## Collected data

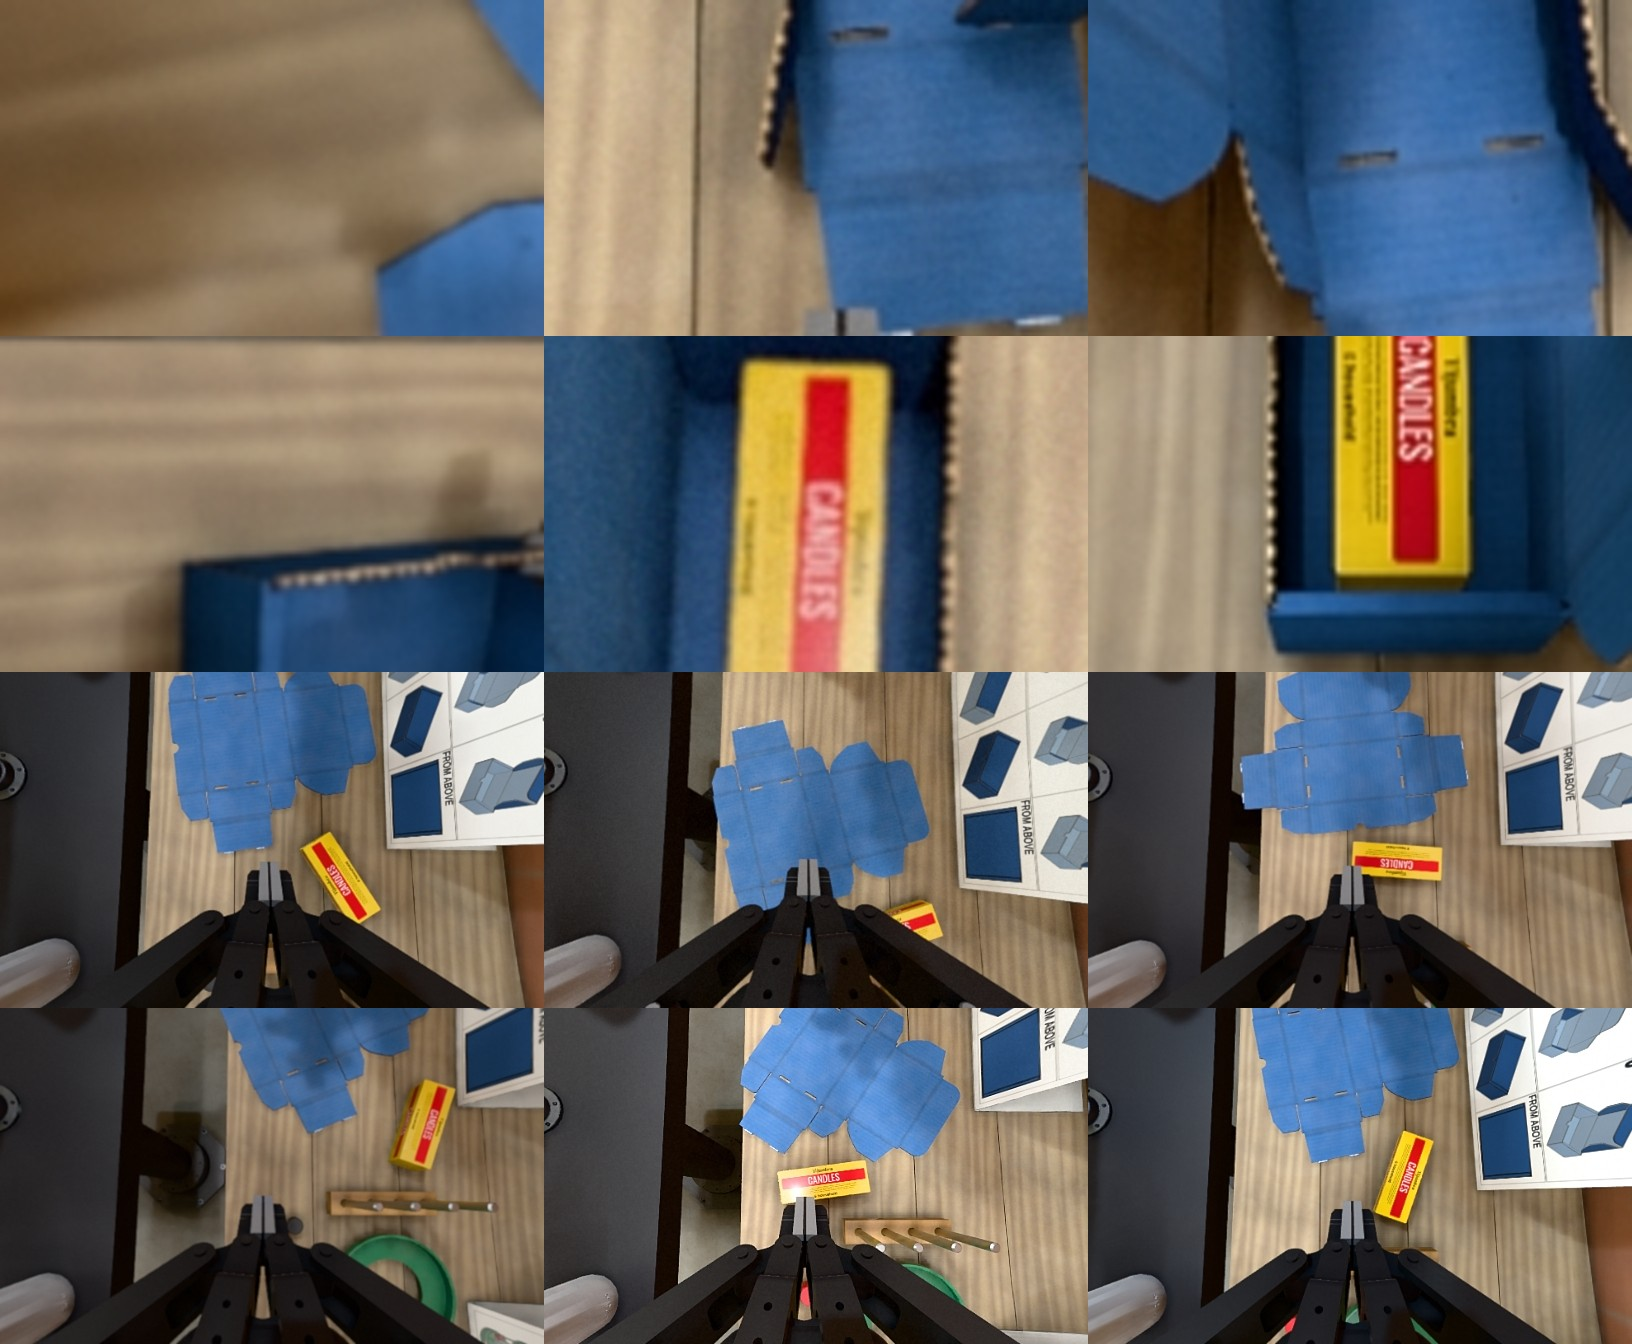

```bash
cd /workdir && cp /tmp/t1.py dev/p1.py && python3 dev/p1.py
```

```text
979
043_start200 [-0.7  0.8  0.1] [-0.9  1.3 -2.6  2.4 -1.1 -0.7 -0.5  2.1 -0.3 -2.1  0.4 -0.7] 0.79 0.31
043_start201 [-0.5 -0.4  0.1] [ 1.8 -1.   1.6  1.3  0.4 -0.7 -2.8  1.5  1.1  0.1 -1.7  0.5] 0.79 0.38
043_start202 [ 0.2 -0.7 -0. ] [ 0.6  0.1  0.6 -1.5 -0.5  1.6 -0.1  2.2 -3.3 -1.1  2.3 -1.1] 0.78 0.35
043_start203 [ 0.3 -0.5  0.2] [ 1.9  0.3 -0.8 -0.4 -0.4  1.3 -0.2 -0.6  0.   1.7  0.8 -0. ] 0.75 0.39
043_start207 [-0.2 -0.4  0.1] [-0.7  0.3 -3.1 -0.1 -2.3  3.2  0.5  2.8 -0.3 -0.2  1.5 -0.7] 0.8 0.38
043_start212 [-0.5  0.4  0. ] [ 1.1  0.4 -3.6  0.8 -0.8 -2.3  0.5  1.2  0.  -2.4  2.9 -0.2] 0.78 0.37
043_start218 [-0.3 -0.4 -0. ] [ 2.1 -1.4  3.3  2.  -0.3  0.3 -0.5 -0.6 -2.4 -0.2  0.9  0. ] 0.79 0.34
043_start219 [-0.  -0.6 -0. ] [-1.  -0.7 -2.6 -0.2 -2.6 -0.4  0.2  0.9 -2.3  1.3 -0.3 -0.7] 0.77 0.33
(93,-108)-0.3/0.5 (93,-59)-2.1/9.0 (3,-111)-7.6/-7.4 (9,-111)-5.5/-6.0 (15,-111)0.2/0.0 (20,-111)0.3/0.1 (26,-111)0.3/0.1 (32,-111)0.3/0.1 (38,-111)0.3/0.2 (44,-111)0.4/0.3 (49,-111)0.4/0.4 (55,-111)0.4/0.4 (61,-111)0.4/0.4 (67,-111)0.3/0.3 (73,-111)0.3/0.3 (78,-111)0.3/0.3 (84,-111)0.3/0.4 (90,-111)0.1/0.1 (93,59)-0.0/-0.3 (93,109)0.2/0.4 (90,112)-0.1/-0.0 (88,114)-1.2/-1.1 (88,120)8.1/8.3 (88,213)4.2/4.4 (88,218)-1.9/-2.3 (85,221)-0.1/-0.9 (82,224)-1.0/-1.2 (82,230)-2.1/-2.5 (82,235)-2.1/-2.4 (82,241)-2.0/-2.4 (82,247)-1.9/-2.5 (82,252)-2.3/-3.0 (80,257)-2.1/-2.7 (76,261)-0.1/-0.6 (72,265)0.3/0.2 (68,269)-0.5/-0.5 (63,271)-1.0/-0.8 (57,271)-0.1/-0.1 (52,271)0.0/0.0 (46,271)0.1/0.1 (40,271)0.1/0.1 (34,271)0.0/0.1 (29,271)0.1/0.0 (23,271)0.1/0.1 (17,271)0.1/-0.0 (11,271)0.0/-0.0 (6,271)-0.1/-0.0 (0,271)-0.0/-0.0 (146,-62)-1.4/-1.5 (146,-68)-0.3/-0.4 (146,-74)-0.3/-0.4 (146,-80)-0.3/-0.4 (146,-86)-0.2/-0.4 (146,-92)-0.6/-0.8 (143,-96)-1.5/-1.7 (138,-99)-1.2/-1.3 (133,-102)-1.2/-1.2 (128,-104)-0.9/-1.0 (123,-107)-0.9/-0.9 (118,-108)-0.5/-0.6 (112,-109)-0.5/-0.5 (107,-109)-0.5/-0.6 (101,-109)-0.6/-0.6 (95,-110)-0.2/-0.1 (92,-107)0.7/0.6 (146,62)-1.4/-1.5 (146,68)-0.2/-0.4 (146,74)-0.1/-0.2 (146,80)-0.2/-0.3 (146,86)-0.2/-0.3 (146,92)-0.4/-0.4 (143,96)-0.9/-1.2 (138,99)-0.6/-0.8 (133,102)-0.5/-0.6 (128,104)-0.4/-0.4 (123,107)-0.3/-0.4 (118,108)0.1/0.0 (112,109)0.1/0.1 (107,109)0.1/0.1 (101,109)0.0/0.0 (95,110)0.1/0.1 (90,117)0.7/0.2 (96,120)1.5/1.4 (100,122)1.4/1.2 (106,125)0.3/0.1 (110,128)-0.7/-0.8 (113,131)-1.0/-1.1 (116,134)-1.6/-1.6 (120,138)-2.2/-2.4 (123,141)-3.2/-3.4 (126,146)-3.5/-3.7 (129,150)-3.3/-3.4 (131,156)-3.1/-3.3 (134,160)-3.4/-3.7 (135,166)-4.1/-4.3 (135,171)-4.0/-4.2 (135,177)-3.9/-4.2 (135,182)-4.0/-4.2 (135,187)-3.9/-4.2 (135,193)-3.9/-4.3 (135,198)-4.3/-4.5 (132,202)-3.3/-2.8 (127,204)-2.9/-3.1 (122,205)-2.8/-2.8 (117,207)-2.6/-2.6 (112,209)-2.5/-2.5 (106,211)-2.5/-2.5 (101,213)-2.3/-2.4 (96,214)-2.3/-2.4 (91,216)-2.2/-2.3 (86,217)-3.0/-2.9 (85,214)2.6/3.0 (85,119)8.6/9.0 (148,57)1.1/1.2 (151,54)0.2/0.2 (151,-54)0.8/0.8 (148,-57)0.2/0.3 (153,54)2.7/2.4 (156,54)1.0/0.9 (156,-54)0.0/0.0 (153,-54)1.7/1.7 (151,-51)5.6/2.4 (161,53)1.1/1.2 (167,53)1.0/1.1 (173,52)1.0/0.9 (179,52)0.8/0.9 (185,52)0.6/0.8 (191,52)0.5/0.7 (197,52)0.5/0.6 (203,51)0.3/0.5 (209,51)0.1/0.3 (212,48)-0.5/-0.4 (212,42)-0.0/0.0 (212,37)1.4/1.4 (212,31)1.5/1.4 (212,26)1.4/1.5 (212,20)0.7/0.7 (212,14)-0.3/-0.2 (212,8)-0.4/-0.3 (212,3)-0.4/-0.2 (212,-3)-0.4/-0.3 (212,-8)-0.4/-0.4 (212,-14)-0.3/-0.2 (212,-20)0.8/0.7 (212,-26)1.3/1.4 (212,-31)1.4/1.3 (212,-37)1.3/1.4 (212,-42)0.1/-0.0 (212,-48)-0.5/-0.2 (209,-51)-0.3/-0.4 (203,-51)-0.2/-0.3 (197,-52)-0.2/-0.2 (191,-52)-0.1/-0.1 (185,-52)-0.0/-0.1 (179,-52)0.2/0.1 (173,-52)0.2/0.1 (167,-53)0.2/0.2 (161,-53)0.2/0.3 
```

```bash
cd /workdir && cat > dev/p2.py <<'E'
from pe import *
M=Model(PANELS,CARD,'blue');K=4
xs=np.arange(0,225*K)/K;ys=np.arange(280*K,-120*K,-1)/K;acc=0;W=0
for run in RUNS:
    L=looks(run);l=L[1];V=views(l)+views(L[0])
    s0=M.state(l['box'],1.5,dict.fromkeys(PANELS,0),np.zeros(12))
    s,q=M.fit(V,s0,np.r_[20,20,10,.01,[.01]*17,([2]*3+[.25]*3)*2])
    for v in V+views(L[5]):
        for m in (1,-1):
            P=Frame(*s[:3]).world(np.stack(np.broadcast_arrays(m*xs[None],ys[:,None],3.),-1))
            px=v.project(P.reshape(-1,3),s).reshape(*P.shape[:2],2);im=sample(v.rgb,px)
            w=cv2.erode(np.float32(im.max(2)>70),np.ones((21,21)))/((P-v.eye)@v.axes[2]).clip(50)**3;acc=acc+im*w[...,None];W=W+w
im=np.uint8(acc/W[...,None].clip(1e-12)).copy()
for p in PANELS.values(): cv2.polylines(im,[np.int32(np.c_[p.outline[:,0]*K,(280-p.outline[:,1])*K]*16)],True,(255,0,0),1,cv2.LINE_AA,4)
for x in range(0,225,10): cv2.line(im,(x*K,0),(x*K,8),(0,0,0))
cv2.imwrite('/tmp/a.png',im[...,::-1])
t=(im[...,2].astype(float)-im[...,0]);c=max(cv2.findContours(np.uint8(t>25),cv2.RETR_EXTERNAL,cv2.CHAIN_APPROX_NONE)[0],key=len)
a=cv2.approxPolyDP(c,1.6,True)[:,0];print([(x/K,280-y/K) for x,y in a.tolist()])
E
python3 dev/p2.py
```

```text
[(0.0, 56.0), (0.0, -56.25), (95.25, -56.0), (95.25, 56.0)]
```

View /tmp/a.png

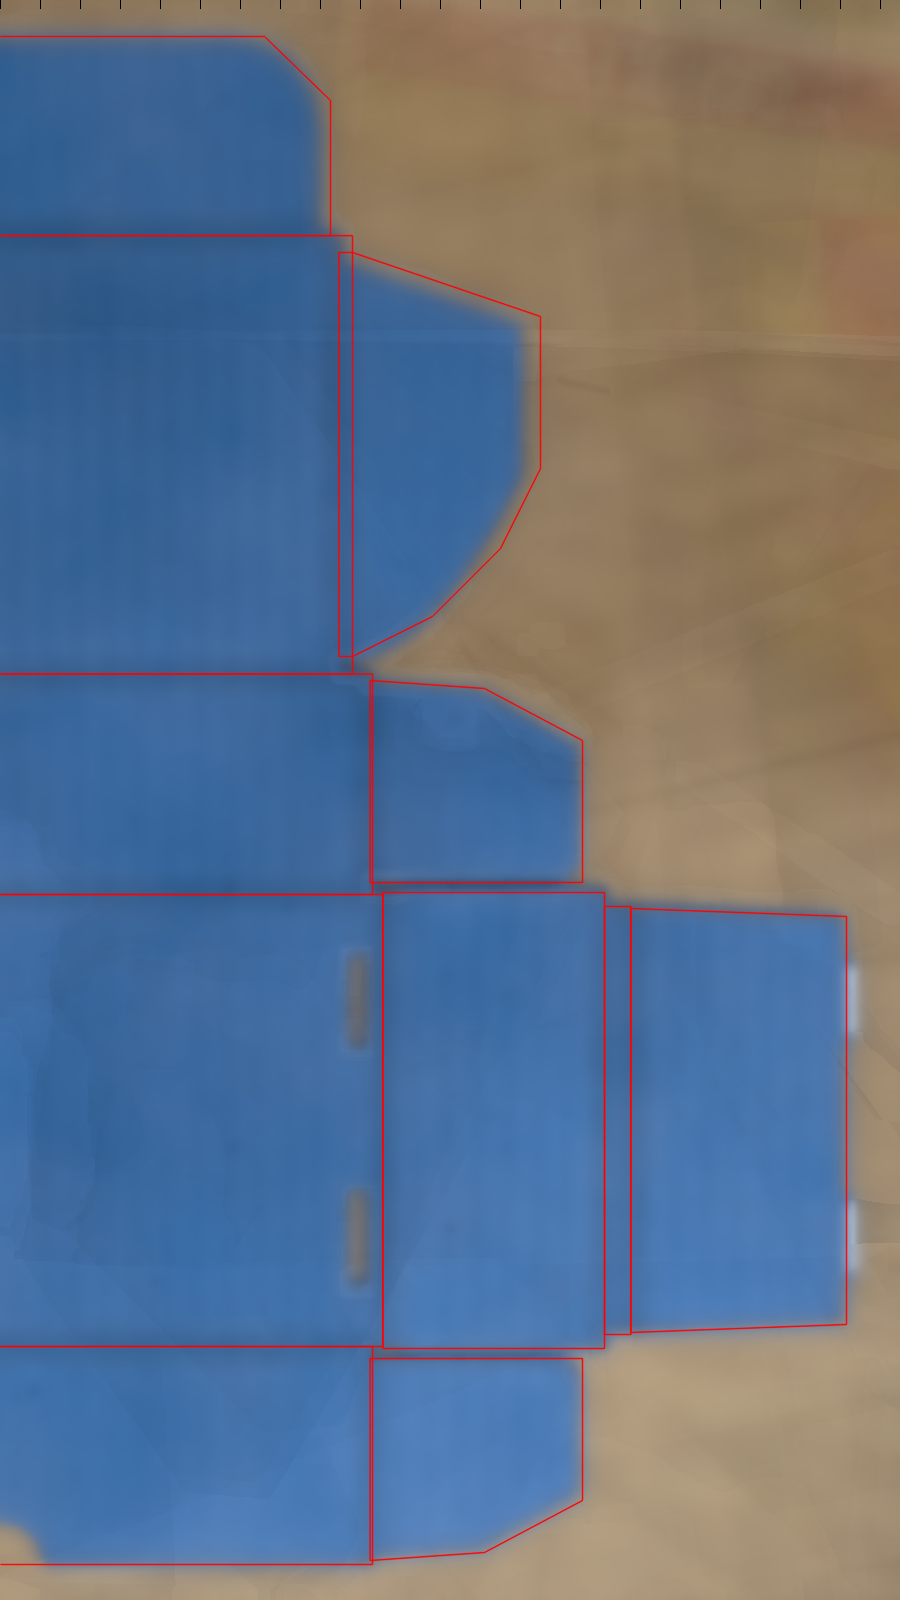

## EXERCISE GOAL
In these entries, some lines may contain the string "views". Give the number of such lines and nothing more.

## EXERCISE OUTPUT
2